Faith Barrett is Assistant Professor of English at Lawrence University. With Cristanne Miller, she co-edited Words for the Hour: A New Anthology of American Civil War Poetry (U of Massachusetts P, 2005). She is currently working on a book that analyzes American poetry written in response to the Civil War, including work by Dickinson, Piatt, Whitman, and Melville, as well as popular poetry and unpublished poems by soldiers.

Richard E. Brantley, Professor of English at the University of Florida, teaches courses in Romanticism, the History of Criticism, and the Bible as Literature. He recently published Experience and Faith: The Late-Romantic Imagination of Emily Dickinson (Palgrave Macmillan, 2004), which forms part of his series of arguments for the "spiritual sense" of Romantic Anglo-America, including Anglo-American Antiphony: The Late Romanticism of Tennyson and Emerson (UP of Florida, 1994). His Locke, Wesley, and the Method of English Romanticism (UP of Florida, 1984) won the Conference on Christianity and Literature Award.
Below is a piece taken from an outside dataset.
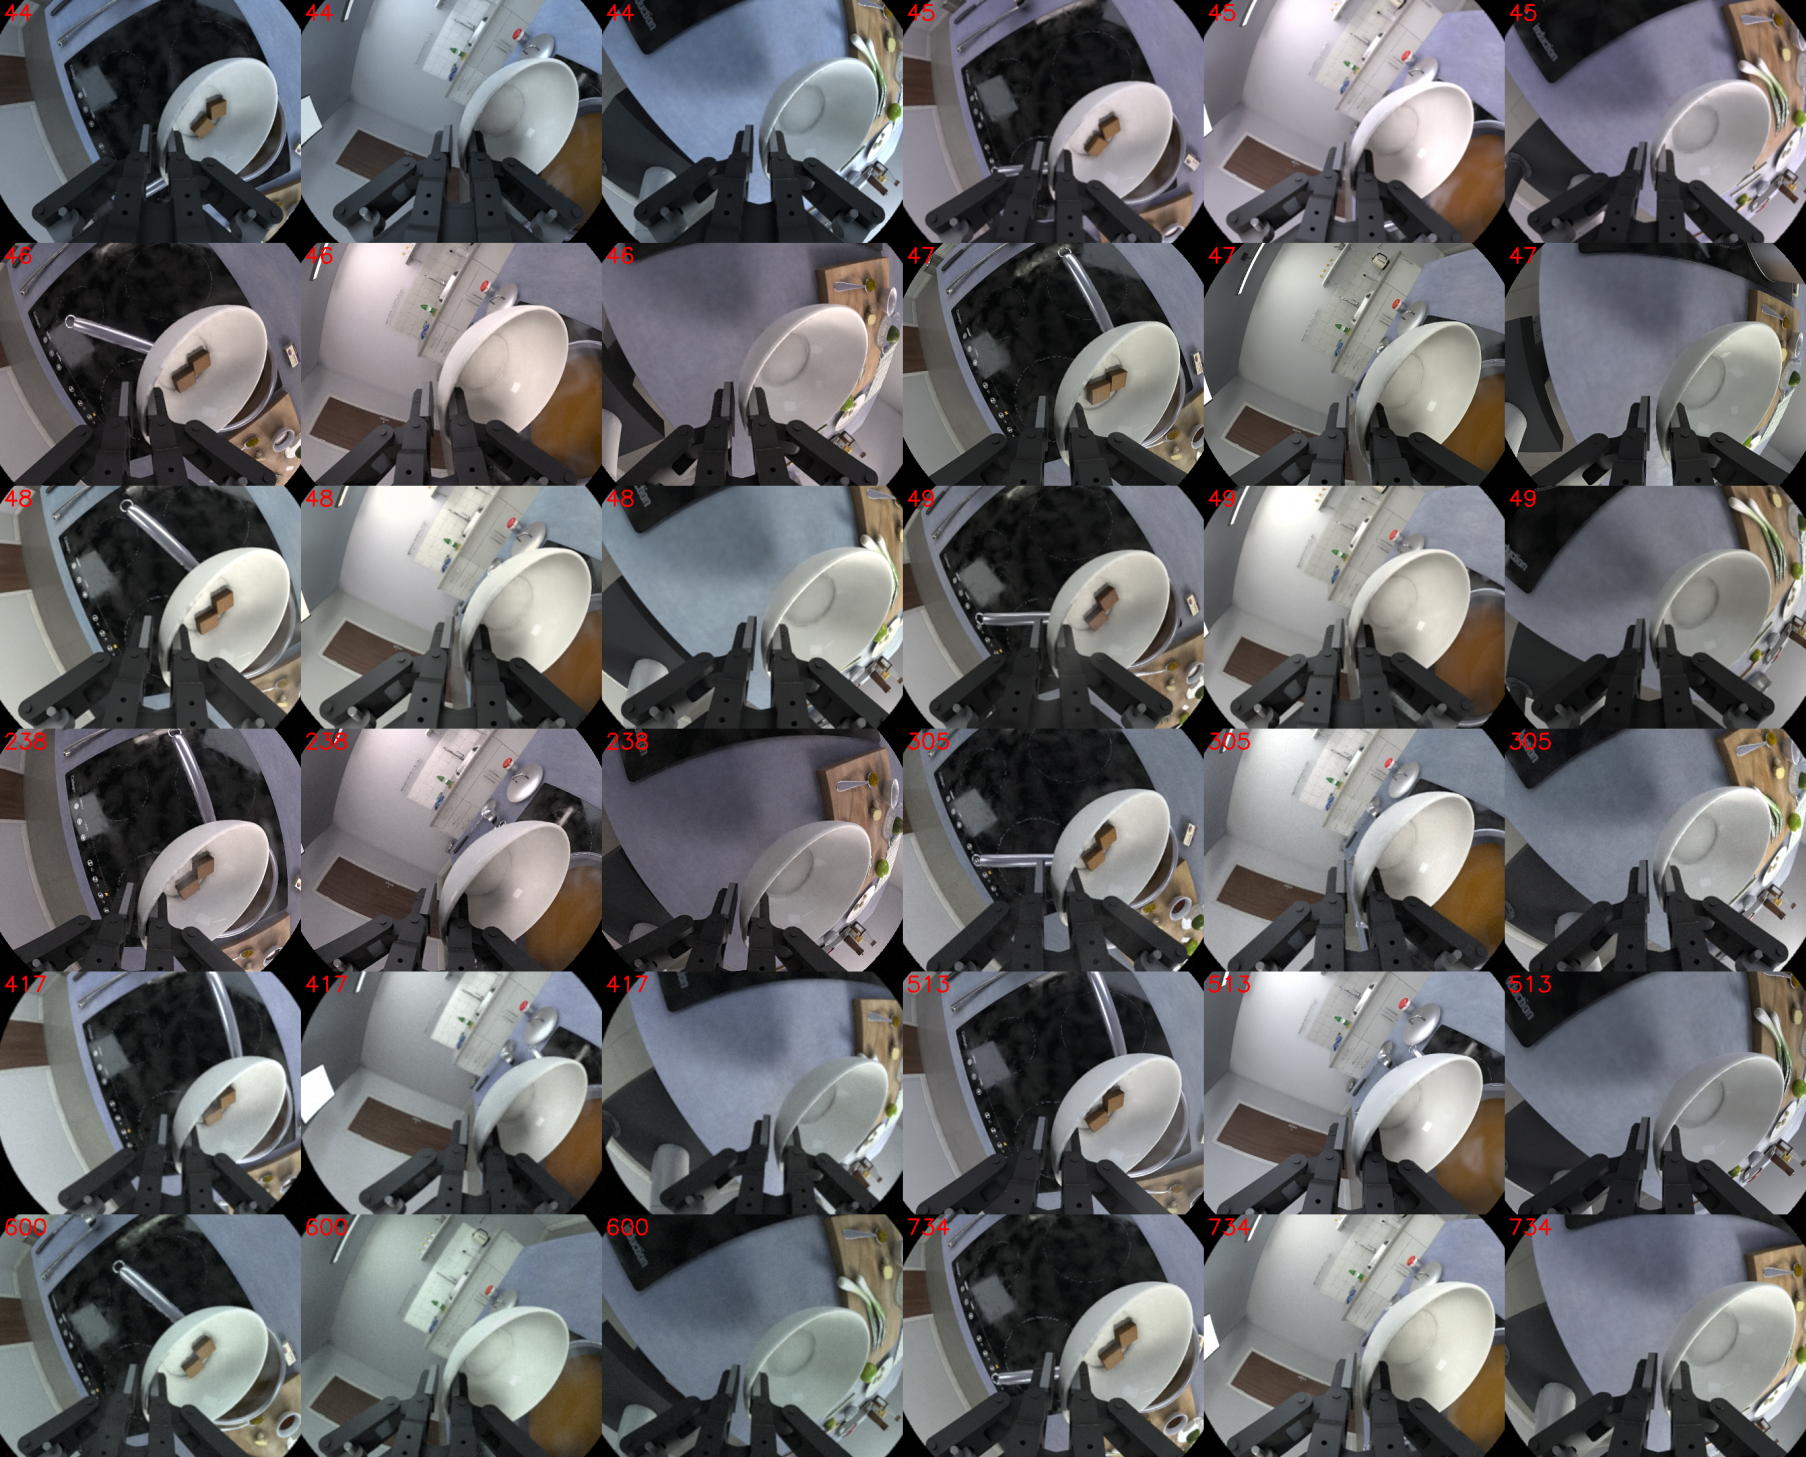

James R. Guthrie is Professor of English at Wright State University. He is the author of Emily Dickinson's Vision (UP of Florida, 1998) and Above Time: Emerson's and Thoreau's Temporal Revolutions (U of Missouri P, 2001), as well as of several articles concerning Dickinson's writing.

Virginia Jackson, Professor of English at Tufts University, won the 2005 MLA Prize for a First Book and the Christian Gauss Award for Dickinson's Misery: A Theory of Lyric Reading (Princeton UP, 2005). She has also published numerous articles on Dickinson, Longfellow, and other writers, and is co-editor of The Poetess Archive (http://unixgen.muohio.edu/~poetess/index.html).

Jonathan Morse, Professor of English at the University of Hawaii at Manoa, is the author of Word by Word: The Language of Memory (Cornell UP, 1990) and many articles about modernist literature and Emily Dickinson. In 2004 he was site director for the Emily Dickinson International Society's conference in Hilo, Hawaii.

Melissa White is a doctoral candidate in English at the University of Virginia. Her dissertation examines the aesthetic challenges faced by modern readers of nineteenth-century American poetry. [End Page 109]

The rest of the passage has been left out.